For the Afternoon of Tuesday 9 November 2010

FOR THE AFTERNOON OF TUESDAY 9 NOVEMBER 2010

Essentials of Clinical Medicine / Tuesday 9 November 2010

Session 17

Homeostasis

Group work

Total body water

1. What is the expected value for the normal total body water, expressed as fraction of body weight, in:

a female of average weight
a male of average weight
a new born infant
a male aged 70 years.

2. What may account for the differences you give?

Distribution of body water

3. How is body water distributed among compartments?

4. How, in general, would you measure the size of these compartments?

5. Outline the electrolyte composition of the various compartments of body fluids.

6. How far do the concentrations of these components change in normal physiological conditions? What might you expect to happen in severe exercise?

Cellular water and interstitial fluid

7. How is an equilibrium maintained between cellular water and interstitial fluid?

8. In open heart surgery, a cardioplegic solution may be used to stop the heart. The composition of St Thomas’ cardioplegic solution No.2 is:

component / concentration (mmol-1)
Na+ / 120
K+ / 16
Mg2+ / 16
Ca2+ / 1.2
Cl- / 160.4
HCO3- / 10

(You are not expected to remember the detail of this composition. You will consider how cardioplegic solutions stop the heart during the CVS module.)

8.1 What effect will this solution have on membrane potential of cardiac myocytes?

8.2 Why does cell volume increase in the heart perfused with such a cardioplegic solution?

8.3 How might you consider altering the composition of a cardioplegic solution to prevent this increase in cell volume? (You are being asked to speculate here – there is no clear ‘correct’ answer.)

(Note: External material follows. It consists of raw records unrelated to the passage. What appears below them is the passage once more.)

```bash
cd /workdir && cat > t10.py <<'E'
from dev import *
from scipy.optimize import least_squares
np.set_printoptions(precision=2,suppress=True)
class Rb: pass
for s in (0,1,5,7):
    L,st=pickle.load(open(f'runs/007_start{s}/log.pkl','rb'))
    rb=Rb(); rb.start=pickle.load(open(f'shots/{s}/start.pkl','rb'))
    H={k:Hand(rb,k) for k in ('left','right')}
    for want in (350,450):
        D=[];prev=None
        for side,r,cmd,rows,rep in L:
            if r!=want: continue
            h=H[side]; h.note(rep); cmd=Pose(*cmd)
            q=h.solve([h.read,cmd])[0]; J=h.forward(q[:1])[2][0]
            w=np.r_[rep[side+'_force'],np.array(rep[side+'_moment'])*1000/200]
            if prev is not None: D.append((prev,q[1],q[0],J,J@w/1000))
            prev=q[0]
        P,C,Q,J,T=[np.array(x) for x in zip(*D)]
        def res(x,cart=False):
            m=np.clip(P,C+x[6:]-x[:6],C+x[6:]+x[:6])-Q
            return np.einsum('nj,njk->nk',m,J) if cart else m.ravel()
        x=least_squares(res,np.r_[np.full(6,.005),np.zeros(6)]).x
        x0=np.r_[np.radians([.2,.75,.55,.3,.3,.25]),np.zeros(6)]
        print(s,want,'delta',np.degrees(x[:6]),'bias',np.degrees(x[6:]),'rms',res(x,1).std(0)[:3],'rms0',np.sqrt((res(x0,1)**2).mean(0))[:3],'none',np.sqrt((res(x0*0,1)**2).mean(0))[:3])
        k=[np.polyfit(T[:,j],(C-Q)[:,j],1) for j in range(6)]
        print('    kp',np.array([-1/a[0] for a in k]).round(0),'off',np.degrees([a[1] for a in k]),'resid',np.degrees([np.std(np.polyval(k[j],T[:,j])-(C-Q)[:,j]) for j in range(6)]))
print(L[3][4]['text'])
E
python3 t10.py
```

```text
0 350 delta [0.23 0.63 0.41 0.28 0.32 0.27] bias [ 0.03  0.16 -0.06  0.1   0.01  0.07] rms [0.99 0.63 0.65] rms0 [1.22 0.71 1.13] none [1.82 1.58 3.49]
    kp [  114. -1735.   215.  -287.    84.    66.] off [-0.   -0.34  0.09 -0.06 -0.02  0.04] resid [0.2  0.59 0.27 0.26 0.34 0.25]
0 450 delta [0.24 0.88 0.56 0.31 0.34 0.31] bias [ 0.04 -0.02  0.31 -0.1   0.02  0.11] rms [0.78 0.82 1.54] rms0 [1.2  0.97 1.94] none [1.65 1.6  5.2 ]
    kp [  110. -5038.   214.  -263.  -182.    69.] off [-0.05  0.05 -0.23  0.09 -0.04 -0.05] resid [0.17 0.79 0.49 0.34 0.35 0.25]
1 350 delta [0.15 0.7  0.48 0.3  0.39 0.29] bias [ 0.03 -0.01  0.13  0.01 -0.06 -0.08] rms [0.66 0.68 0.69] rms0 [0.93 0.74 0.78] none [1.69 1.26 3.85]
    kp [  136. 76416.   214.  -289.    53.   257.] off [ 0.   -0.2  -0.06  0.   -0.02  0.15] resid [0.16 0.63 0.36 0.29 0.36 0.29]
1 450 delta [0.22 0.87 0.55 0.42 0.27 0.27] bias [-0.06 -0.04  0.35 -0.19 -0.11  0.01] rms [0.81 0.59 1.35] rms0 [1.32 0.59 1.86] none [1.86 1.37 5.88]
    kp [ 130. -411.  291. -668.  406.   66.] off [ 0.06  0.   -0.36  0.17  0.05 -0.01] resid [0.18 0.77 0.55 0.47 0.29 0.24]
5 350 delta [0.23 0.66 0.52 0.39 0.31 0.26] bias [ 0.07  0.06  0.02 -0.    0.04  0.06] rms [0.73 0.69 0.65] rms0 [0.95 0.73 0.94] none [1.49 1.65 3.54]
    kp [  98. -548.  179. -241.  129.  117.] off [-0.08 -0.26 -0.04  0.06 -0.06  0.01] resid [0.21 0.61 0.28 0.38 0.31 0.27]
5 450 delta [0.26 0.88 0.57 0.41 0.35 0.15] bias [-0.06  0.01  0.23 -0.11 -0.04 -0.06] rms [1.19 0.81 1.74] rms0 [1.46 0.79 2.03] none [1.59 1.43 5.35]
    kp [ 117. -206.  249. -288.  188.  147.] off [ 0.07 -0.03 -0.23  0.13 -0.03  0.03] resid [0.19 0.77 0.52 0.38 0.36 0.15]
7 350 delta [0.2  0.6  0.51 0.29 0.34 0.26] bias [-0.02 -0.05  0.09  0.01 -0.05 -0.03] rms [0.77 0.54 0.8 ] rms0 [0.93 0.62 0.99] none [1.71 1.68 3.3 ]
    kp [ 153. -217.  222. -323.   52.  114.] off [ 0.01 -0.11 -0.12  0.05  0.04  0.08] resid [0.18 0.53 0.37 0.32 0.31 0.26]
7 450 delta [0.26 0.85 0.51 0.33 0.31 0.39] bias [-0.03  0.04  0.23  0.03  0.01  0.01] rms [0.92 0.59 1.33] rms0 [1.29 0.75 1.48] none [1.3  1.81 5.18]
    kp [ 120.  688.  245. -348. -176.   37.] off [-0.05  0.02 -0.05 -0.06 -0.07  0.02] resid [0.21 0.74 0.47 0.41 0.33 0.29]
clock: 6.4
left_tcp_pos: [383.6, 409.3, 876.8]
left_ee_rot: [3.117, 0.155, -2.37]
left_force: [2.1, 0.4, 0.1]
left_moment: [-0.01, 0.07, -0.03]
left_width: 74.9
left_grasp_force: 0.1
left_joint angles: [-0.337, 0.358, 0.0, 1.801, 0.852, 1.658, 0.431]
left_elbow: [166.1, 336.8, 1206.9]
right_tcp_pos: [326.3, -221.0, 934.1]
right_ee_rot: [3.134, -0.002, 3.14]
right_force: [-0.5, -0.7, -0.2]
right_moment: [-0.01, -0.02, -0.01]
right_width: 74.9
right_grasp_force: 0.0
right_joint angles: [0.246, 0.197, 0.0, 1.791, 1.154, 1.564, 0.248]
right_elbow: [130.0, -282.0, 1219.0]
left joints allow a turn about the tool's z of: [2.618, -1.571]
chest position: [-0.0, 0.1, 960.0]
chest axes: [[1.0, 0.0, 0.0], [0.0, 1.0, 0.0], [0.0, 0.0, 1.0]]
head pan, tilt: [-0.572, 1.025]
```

9. Central neurones, exposed to low osmolality solutions, release taurine. What effect will this release have on the expected cell swelling resulting from the low osmolality of the extracellular solution?

Interstitial fluid and plasma – Starling forces

10. What factors determine the equilibrium between interstitial fluid and plasma?

11. What will happen to this equilibrium if capillary permeability is increased, as in anaphylaxis?

12. What will happen to this equilibrium if venous hydrostatic pressures are increased, as in ventricular (heart) failure?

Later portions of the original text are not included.